- Home
- Richard D Pepperman
The Eye is Quicker Page 7
The Eye is Quicker Read online
Page 7
The classic use of parallel editing is often recognized in the opening to early moments of a film; with cuts between — sometimes among — diverse characters and/or places.
The French Connection opens in Marseilles, France. An undercover detective is on assignment: The scene in Marseilles leads to additional scenes, before the story takes us to Brooklyn, New York. There, two undercover detectives are on assignment: depicted in scenes. Parallel editing, in this format, assures a ‘meeting’ of the characters — eventually they do ‘get together’ in New York. For parallel editing to be (most) inconspicuous — for the technique, and process to avoid mere facade — it should do something more than ‘perform’ cuts between people and places. There should be a visual connection — though not necessarily French — between the characters and/or places. [Figure 8.1] In The French Connection we ‘see’ undercover detectives on assignment in Marseilles, and in Brooklyn.
Figure 8.1
VISUALLY Sharing
The opening of Atlantic City provides another classic example. We meet Sally in Atlantic City; and Lou is spying on her. Cut, and we meet Dave; he is spying a drug drop-off in a telephone booth in Philadelphia. [Figure 8.2] Both are intact scenes: There is no intermingling of shots as in cross-cutting.
Figure 8.2
They’ll meet In Atlantic City, You can bet on It!
The 1989 release sex, lies, and videotape serves as an example of cross-cutting. It is also used at the film’s outset, but here the technique is a ‘flourish’ of conspicuousness. [Figure 8.3] Graham ‘is on the road’ and is cross-cut with Ann, during her therapy session. The cutting is a 1:1 symmetrical — back and forth — intermingling of scenes.
Figure 8.3
Asymmetry would have cut the chaos
Given the context — Graham is already heading somewhere; to meet someone(?) — and no visual connection, it would have been less conspicuous, and more effective to ‘stay’ with Graham. Several imaginatively bold cuts of ‘Graham’s journey’ would have been one of several better approaches. The editing’s disjointedness is (especially) called to mind — and eye — by Ann’s ‘Voice-Over Discussion’ with her therapist. The effort to link the scenes does the opposite.
HINT: An appreciation of context and simplicity is key.
Our prodigious attraction to tales — truthful and fictitious — seems certain to be of human inheritance. Søren Kierkegaard’s comment that “Life can only be understood backwards, but it must be lived forward,” instantly illustrates, and confirms, storytelling’s appeal. The facility with which film can alter arrangements in Time, Place, and Character, makes parallel editing — cross-cutting still more — carelessly invigorating: They (can) so easily become the attraction, that the editor overlooks “the film’s dramatic requirements.”

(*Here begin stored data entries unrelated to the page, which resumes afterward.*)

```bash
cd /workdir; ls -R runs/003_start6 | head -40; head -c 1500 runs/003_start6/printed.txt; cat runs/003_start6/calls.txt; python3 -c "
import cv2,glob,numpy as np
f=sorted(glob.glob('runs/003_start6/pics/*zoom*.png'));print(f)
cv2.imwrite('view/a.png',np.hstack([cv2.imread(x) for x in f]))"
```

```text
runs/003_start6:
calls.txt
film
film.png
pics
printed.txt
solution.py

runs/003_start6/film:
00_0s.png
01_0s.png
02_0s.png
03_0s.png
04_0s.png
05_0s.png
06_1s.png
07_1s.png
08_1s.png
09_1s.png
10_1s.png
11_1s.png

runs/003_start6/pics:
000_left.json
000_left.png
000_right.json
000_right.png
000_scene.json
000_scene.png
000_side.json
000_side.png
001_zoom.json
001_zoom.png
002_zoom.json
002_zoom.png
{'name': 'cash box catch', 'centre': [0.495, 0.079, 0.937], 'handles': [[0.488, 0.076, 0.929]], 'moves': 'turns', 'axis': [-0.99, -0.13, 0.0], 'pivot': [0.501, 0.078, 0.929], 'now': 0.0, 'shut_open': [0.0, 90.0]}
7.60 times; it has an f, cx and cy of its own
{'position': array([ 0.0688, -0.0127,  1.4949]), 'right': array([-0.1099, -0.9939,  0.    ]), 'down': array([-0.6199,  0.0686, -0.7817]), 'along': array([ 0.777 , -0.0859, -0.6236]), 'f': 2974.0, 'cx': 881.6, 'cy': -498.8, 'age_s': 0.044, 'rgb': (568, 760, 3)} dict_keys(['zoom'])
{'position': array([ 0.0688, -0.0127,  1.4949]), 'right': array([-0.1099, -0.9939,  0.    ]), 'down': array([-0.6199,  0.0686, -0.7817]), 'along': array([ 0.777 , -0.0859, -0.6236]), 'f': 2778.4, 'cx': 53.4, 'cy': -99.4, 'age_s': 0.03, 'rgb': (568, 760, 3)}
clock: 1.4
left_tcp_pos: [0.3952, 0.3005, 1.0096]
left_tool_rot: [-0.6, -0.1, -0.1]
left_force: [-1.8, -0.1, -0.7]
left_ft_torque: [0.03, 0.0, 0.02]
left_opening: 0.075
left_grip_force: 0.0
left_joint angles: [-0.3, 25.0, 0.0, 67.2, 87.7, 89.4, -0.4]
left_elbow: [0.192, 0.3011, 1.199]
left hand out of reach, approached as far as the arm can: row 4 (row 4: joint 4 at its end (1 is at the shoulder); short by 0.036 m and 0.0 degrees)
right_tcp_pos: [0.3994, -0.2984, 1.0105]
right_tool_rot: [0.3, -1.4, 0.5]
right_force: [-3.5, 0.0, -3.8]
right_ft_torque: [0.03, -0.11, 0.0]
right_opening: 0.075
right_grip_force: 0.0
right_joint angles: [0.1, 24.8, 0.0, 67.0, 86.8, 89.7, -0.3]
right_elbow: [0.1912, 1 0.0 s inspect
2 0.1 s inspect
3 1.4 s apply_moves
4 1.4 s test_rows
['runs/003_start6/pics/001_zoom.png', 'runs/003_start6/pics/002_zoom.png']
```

Parallel editing can be effectively used throughout a film — not limited to openings. But great care must be taken to prevent the technique from becoming a leading indicator of film’s episodic nature: You might find your work ‘splitting’ into a detectable visual schematic.
There are three categories of parallel editing:
1. TIME(S)
2. PLACE(S)
3. CHARACTER(S)
The French Connection and Atlantic City are — at their start — parallel edited PLACE. Inevitably, whatever the ‘balance,’ the categories operate in a configuration. Some configurations are more advantageous than others.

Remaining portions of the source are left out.